Youth Comment

When I was at secondary school I had the very good fortune to be
taught about sex in a way that was relevant, rational, and perhaps
best of all, not sanctimonious, writes Simon
Demetriou.

It seems clear to me that sex should not just be taught about as
part of biology, since the relative strength of insects’ mandibles
has considerably less bearing on our lives than our sexual
practices. But what I am wary of is a shift too far in the other
direction.

Presently, the Qualifications and Curriculum Authority says that,
as well as teaching the dangers of irresponsible sex, an important
aim of SRE is to encourage students to understand moral behaviour
including “the importance of marriage for family life and bringing
up children”.

Not only does this seem to be enforcing an outdated
homo-heterosexual marital paradigm, but it also takes sex from one
realm of irrelevance to another if taken too far.

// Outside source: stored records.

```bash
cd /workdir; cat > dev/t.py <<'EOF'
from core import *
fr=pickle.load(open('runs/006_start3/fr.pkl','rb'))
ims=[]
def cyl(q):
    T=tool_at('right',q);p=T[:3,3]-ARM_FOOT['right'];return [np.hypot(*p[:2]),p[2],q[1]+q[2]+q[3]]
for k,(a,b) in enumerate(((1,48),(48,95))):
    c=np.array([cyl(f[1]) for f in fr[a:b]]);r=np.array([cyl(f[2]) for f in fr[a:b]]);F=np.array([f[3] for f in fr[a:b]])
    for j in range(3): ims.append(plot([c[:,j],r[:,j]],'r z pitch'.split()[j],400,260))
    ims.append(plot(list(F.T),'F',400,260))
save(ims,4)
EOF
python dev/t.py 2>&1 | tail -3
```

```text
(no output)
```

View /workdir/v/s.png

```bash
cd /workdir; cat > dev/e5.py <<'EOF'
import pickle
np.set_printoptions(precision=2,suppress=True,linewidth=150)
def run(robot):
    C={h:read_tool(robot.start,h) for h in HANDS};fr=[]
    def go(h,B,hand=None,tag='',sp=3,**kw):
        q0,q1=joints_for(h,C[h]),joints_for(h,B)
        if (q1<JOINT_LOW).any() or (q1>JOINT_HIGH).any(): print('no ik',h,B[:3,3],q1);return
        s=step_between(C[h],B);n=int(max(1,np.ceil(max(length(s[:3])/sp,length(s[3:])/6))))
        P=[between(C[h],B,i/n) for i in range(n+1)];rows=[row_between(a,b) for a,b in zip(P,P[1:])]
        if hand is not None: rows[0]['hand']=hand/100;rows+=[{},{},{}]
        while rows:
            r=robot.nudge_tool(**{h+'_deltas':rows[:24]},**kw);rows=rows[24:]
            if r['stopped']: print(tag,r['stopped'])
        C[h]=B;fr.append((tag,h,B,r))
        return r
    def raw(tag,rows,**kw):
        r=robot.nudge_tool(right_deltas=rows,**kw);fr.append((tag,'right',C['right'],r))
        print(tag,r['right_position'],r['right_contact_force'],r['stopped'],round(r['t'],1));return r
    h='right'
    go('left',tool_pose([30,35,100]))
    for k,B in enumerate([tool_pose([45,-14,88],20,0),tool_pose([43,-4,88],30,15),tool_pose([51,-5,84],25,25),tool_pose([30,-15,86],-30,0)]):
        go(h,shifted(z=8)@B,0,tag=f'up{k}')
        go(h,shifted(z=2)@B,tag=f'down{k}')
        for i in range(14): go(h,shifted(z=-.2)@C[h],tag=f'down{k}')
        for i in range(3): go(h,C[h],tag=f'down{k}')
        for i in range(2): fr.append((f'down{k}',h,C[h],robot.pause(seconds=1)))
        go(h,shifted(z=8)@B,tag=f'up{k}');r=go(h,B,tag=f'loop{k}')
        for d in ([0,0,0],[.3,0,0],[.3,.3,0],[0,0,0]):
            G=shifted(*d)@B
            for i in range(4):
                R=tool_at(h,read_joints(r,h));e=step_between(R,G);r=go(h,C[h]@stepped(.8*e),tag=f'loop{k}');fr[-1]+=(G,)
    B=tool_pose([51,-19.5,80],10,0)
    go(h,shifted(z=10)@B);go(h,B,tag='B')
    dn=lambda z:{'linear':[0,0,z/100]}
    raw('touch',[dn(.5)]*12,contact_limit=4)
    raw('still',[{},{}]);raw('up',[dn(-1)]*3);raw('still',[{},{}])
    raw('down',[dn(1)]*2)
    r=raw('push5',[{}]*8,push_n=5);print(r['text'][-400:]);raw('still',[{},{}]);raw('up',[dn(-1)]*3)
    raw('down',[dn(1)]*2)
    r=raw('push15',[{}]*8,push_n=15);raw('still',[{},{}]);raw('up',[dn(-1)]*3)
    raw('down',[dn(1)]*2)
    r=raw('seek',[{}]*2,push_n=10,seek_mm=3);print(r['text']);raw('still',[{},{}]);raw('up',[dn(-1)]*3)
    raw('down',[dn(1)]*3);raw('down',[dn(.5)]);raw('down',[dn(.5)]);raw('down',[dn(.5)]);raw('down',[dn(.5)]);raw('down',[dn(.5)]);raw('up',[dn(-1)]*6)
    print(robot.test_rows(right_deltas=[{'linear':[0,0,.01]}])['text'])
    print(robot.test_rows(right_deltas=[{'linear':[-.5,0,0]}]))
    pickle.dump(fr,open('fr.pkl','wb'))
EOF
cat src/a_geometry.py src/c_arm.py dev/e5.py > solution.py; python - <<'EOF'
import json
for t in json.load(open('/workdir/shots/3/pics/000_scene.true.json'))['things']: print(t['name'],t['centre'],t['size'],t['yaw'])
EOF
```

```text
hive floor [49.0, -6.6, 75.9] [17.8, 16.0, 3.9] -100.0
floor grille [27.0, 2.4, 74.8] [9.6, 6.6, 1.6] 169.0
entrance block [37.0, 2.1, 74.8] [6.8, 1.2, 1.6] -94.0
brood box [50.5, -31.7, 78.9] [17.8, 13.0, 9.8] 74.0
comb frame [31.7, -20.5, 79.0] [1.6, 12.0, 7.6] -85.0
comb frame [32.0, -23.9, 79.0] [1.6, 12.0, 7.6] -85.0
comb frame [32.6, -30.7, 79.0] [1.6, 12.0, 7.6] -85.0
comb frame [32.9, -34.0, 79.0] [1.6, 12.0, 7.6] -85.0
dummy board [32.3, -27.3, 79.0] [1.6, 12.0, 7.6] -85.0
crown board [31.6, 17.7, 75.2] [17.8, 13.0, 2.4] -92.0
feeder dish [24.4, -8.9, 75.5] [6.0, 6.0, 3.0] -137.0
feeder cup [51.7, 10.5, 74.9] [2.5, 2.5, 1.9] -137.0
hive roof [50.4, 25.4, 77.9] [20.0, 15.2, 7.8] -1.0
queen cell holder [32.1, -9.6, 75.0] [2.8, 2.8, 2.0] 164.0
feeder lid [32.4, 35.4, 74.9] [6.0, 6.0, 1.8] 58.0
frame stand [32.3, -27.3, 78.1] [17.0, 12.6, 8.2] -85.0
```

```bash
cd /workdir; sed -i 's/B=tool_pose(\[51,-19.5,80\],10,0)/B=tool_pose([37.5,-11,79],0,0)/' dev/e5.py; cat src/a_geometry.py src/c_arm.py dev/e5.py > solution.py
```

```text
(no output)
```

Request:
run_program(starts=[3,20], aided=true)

For most young
people, thoughts about marriage and moral repercussions are as far
from their minds when they begin having sex as the intricate
workings of the ovaries.

And as long as you are having sex responsibly, there is no reason
that you should be concerned with either of these (in reality)
peripheral things. After all, where biology keeps real sex
unmentioned, often morality makes real sex unmentionable.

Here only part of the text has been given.